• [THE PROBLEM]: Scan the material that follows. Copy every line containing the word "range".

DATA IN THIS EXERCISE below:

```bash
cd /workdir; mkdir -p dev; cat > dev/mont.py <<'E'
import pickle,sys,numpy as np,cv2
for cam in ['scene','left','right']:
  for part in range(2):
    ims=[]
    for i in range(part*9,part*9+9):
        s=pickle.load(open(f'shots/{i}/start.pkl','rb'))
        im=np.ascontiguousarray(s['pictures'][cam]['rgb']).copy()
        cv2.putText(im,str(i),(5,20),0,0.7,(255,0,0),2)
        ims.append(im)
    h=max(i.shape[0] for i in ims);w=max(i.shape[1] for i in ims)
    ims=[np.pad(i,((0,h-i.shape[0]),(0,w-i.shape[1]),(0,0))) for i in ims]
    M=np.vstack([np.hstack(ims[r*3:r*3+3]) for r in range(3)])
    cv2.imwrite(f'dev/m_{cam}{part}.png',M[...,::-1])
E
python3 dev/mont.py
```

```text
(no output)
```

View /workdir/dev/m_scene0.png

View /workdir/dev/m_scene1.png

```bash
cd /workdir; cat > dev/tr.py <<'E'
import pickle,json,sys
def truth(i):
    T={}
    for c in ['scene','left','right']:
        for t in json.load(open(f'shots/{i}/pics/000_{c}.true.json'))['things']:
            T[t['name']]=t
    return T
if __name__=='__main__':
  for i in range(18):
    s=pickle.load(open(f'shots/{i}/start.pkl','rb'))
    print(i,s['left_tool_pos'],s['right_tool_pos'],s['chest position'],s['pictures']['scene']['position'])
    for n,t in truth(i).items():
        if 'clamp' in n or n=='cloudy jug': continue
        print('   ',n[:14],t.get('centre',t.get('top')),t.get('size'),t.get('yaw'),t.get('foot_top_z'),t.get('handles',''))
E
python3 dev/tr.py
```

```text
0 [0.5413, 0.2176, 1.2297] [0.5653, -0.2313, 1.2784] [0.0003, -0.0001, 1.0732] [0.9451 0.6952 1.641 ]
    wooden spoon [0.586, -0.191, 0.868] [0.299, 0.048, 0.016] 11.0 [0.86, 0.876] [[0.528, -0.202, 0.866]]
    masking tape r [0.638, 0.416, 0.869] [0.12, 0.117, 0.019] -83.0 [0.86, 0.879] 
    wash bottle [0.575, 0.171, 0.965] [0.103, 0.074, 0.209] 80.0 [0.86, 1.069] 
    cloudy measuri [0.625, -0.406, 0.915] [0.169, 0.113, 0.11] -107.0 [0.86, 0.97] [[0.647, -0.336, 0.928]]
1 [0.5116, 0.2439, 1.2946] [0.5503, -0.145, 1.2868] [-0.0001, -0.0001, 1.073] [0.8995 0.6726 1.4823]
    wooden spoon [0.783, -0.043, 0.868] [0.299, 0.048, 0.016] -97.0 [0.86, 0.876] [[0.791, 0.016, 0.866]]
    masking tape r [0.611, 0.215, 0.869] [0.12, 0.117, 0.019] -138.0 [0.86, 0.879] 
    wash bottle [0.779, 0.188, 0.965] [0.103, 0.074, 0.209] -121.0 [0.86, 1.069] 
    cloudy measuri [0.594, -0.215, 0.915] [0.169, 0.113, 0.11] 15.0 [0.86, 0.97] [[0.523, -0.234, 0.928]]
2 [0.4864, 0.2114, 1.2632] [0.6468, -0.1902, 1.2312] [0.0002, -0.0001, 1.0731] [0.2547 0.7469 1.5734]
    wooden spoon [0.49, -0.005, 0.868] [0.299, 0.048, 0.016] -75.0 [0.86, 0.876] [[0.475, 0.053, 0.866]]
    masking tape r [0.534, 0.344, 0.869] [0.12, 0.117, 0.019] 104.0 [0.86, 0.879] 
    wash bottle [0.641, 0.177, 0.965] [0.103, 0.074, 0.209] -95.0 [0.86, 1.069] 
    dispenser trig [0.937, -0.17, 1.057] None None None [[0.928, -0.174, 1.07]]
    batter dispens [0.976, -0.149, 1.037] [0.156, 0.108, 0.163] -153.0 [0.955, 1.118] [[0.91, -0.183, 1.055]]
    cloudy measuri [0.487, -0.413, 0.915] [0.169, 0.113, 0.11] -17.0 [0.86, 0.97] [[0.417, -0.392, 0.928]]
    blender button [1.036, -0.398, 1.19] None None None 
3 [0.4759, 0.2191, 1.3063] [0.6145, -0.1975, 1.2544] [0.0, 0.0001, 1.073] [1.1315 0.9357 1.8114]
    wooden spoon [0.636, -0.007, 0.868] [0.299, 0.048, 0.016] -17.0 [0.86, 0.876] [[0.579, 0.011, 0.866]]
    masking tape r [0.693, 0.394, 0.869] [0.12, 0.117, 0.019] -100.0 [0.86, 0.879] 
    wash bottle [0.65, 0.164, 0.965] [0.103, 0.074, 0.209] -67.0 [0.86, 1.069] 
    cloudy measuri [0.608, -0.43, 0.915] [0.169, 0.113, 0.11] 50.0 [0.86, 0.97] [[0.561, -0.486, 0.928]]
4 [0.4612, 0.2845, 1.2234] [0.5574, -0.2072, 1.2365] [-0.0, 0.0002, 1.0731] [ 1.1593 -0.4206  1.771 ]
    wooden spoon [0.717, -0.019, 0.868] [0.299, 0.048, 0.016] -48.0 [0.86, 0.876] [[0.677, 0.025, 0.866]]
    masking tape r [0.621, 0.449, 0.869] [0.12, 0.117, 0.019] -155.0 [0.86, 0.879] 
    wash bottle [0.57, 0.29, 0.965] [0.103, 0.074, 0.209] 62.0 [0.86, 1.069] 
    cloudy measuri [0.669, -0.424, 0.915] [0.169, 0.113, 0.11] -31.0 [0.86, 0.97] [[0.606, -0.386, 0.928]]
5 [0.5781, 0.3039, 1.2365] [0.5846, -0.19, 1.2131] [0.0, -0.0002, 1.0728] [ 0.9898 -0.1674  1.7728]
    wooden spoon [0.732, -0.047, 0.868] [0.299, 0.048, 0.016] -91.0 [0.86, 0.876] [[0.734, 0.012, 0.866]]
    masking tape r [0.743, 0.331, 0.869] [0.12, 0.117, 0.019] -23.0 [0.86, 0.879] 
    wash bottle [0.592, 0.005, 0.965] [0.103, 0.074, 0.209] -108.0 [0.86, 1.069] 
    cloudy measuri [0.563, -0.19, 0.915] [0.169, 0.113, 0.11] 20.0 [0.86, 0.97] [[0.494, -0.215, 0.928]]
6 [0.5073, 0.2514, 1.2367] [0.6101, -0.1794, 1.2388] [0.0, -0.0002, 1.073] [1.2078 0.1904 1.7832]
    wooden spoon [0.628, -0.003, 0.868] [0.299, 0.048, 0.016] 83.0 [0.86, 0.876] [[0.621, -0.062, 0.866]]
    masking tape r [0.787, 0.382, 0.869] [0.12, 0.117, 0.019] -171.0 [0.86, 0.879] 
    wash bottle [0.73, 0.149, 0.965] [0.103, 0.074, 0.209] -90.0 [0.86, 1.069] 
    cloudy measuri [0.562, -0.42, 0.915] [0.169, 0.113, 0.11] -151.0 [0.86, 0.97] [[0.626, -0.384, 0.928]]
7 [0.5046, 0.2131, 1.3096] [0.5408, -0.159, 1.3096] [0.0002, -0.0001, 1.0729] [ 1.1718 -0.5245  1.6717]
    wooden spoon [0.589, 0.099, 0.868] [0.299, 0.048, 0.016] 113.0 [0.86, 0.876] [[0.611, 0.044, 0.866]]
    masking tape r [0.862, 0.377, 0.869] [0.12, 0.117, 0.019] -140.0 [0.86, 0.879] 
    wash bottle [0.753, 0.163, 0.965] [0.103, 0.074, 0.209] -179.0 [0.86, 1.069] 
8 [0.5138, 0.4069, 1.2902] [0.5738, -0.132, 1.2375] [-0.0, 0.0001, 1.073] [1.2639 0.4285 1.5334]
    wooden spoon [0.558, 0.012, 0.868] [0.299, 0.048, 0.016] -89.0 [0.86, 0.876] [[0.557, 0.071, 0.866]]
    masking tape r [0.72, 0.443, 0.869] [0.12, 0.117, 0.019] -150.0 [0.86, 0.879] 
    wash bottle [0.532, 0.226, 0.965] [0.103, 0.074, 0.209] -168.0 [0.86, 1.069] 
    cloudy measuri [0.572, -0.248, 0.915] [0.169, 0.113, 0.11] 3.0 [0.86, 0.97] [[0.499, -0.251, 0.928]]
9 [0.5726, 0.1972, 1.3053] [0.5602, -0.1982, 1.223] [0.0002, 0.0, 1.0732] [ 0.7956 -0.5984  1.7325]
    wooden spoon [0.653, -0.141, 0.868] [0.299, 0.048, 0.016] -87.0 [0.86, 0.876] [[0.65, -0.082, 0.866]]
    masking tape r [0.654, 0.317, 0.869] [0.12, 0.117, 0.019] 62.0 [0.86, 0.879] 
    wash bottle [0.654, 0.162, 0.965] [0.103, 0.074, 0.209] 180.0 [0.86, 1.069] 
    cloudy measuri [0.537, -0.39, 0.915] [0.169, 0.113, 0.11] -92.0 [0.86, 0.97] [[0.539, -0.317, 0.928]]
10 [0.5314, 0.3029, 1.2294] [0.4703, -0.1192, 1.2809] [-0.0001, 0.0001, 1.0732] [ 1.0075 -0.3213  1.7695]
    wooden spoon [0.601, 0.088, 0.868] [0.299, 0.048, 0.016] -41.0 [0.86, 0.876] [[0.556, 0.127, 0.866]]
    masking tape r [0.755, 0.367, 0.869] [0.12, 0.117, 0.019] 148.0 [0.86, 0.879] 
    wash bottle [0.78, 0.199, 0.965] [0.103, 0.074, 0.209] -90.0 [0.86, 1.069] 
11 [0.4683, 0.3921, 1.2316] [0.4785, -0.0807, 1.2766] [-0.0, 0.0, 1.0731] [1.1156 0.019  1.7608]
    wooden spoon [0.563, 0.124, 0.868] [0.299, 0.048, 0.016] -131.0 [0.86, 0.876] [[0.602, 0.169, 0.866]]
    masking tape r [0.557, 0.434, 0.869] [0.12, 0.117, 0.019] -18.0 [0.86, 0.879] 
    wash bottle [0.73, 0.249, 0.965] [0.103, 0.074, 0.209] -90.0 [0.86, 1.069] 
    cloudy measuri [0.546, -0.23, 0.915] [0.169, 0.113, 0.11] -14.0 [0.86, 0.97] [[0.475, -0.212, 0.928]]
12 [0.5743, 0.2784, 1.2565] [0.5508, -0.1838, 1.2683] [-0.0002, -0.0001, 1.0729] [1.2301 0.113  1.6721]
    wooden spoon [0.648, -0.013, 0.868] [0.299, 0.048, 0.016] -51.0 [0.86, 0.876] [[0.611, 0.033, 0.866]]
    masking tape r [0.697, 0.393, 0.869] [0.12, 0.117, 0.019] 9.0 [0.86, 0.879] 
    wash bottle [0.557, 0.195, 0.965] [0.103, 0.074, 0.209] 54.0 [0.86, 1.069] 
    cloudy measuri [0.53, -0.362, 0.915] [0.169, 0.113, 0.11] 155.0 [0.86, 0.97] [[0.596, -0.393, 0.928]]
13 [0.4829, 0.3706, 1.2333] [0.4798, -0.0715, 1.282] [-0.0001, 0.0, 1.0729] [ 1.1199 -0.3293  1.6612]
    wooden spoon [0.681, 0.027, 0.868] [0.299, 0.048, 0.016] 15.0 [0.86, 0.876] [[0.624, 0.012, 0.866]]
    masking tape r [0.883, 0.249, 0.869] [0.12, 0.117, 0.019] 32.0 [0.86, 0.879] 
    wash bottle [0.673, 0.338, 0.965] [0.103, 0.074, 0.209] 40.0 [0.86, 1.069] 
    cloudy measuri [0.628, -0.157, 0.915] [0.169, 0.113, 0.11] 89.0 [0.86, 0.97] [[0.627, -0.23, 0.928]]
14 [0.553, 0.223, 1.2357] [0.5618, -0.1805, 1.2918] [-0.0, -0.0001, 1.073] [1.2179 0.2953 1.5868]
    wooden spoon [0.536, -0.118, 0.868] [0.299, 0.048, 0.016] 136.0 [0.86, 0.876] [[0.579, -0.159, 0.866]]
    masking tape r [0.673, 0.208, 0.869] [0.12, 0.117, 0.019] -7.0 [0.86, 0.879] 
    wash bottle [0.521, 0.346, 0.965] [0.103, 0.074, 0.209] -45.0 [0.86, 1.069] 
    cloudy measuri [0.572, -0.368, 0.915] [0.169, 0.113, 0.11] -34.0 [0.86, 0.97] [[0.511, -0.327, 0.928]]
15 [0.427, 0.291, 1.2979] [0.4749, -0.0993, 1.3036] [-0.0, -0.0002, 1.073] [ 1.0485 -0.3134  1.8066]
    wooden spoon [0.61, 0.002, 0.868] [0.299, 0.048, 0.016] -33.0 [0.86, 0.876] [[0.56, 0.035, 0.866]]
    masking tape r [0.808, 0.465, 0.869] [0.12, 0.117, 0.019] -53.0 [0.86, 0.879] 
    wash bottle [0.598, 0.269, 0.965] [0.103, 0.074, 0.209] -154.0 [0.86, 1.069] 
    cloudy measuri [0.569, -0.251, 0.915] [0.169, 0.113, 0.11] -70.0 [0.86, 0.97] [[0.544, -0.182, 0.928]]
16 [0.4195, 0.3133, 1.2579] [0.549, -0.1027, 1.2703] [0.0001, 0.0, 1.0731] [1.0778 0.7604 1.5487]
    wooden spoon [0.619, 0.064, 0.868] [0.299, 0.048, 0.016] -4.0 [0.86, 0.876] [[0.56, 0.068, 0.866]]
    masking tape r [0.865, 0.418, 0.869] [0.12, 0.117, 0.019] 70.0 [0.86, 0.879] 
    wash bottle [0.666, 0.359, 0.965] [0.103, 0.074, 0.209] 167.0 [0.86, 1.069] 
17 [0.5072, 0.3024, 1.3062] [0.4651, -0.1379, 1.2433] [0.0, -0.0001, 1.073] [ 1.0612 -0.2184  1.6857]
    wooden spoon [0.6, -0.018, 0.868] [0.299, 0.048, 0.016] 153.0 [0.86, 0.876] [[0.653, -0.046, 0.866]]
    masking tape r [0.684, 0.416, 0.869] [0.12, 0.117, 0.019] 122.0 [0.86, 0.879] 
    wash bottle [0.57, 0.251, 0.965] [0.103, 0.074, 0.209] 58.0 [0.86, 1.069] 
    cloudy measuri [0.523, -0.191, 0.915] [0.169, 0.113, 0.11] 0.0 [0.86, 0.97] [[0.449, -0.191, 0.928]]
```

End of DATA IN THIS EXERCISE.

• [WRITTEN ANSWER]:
  for part in range(2):
    for i in range(part*9,part*9+9):
    M=np.vstack([np.hstack(ims[r*3:r*3+3]) for r in range(3)])
  for i in range(18):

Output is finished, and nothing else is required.